Place: Team; PI; SS; QF; SF; Finals; Prize (%); Prize (USD)
1st: T1; 3–1; 3–2; 3–2; 3–0; 3–2; 20%; $1,000,000
2nd: KT Rolster; –; 3–0; 3–0; 3–1; 2–3; 16%; $800,000
3rd–4th: Gen.G; –; 3–1; 3–1; 1–3; 8%; $400,000
Top Esports: –; 3–2; 3–1; 0–3
5th–8th: Anyone's Legend; –; 3–0; 2–3; 6%; $300,000
Hanwha Life Esports: –; 3–1; 1–3
G2 Esports: –; 3–1; 1–3
CTBC Flying Oyster: –; 3–2; 0–3
9th–11th: Bilibili Gaming; –; 2–3; 3.5%; $175,000
FlyQuest: –; 2–3
Movistar KOI: –; 2–3
12th–14th: Secret Whales; –; 1–3; 2.5%; $125,000
100 Thieves: –; 1–3
Vivo Keyd Stars: –; 1–3
15th–16th: Fnatic; –; 0–3; 2.25%; $112,500
PSG Talon: –; 0–3
17th: Invictus Gaming; 1–3; 1.5%; $75,000

== Marketing ==
=== Official song ===
In its 11 August 2025 development update, Riot Games announced that the official anthem of the World Championship would be released on 10 October, four days before the start of the tournament. On 19 September, it was revealed that Chinese and Hong Kong singer-songwriter G.E.M. would be the singer of the song, and is expected to perform during the tournament final on 9 November. On 8 October, Riot announced that the anthem, later entitled "Sacrifice", would be delayed three days to 13 October, owing to cutting out FlyQuest's top laner Gabriël "Bwipo" Rau. Bwipo's removal came after he commented on a September livestream that female pros should not be playing competitively during menstruation. Riot said that Bwipo was planned to be the only player from the LTA region present in the Worlds anthem's video, and his removal from it was not related to his one-series suspension from FlyQuest during the LTA playoffs. It would turn out that the Americas region was still represented in the video, with a shot of retired professional player Marcus "Dyrus" Hill of the United States, who played in the then-North American LCS (now known as the League Championship Series) for Team SoloMid from 2012 to 2015 and in four editions of the World Championship from 2011 to 2015.

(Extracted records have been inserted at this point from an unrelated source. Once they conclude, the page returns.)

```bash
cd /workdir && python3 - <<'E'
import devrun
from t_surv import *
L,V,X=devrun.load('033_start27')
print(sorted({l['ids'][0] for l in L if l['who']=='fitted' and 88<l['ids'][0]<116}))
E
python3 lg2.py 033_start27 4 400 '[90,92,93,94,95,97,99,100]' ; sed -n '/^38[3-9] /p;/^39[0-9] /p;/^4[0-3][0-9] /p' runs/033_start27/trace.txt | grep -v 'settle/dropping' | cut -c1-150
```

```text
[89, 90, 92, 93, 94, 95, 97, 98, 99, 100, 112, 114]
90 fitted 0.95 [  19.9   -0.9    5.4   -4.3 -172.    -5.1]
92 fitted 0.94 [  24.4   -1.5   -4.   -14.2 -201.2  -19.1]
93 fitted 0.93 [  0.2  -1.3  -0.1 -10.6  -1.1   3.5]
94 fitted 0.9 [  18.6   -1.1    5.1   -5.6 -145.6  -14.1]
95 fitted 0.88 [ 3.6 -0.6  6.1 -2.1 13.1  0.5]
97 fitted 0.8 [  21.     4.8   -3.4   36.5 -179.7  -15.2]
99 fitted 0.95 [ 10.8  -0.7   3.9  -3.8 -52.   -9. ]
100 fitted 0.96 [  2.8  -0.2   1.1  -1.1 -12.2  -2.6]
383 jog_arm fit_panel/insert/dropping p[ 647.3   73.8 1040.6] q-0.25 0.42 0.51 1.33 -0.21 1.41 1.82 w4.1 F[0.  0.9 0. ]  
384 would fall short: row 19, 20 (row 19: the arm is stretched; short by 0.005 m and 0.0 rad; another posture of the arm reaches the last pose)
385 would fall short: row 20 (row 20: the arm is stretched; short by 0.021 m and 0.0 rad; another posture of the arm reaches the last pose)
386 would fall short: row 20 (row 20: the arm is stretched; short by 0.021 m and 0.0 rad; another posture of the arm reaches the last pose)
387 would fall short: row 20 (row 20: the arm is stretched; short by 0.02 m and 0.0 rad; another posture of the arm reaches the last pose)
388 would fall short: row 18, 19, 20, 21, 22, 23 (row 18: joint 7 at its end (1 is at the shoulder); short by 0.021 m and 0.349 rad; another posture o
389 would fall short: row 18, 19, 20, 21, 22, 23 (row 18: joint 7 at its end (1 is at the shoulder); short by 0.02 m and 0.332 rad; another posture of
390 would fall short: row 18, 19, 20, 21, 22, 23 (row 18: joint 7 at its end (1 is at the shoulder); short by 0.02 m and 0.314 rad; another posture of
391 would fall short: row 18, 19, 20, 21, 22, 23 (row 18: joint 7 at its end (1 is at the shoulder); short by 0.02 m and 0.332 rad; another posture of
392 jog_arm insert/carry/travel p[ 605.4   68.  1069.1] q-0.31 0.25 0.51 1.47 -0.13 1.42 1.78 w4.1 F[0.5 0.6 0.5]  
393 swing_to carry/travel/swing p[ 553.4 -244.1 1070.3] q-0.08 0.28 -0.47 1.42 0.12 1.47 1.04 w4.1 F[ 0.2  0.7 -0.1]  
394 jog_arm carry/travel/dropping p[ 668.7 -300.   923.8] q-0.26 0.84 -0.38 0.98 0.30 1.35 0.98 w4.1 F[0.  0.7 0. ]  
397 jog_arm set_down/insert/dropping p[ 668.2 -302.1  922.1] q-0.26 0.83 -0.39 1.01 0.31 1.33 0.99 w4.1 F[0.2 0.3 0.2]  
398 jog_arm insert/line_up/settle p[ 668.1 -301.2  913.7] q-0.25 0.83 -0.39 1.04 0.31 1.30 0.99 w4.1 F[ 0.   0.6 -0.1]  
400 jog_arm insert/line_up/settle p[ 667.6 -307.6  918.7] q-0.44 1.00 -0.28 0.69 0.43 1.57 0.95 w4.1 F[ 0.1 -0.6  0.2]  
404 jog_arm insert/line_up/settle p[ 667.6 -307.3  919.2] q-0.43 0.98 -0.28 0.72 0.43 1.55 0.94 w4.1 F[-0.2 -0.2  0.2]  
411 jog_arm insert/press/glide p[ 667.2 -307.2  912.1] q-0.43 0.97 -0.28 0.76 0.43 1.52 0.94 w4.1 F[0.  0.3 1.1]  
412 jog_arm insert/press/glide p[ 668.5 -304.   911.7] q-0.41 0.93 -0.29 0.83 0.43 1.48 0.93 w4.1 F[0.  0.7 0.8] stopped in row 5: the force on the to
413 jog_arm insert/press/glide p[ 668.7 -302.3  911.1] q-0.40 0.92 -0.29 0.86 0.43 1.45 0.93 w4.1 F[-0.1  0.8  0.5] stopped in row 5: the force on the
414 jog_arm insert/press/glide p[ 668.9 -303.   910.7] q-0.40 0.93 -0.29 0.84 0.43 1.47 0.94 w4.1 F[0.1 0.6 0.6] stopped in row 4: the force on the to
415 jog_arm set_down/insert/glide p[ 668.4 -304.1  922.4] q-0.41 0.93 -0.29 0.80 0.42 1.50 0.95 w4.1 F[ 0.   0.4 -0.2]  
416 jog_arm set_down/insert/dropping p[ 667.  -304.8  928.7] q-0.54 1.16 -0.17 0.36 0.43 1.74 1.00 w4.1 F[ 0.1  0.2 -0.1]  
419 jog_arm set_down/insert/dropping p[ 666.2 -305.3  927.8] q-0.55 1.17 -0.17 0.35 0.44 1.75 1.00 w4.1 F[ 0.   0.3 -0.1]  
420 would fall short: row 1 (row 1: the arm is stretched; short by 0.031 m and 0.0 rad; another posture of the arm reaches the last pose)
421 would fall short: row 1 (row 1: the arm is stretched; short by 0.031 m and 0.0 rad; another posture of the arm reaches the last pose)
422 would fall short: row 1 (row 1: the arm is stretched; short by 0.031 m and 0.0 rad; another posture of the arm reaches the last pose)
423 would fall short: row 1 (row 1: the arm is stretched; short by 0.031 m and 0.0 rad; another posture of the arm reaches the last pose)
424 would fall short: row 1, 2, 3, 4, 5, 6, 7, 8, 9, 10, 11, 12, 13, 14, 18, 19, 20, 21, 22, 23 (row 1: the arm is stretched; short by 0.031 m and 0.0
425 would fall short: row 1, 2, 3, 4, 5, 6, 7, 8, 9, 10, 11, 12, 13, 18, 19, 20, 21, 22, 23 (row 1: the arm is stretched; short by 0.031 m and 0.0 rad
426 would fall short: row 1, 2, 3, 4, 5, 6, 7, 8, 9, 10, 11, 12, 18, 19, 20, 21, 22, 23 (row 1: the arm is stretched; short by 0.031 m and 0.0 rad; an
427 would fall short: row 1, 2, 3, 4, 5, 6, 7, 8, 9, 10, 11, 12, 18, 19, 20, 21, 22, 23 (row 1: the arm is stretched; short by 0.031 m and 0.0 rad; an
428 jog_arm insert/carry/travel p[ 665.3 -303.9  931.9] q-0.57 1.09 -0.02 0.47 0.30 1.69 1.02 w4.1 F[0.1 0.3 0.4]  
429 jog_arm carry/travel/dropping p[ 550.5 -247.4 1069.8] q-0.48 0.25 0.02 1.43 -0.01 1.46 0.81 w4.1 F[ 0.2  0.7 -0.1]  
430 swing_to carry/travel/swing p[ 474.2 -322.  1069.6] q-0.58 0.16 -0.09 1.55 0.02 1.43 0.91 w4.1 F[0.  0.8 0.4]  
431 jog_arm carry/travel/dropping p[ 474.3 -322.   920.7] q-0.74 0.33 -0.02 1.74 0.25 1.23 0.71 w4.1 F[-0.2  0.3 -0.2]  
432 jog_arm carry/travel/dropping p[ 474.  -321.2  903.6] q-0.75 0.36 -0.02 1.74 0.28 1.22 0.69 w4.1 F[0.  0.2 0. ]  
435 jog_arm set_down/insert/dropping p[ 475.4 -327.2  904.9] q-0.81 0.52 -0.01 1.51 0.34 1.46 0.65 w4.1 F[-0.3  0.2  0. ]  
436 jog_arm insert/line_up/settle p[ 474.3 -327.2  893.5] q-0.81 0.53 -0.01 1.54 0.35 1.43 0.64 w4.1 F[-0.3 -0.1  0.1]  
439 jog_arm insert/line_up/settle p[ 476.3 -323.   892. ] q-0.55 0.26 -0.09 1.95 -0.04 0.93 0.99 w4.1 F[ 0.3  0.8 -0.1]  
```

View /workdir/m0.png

"Sacrifice" by G.E.M was released on 13 October 2025, alongside a music video featuring players, personalities, and moments from previous World Championship editions as a tribute to the 15th year anniversary of League of Legends esports. The video also most notably features 2011 World Champion and Finals MVP, Maciej "Shushei" Ratuszniak, who died of cancer in April 2025.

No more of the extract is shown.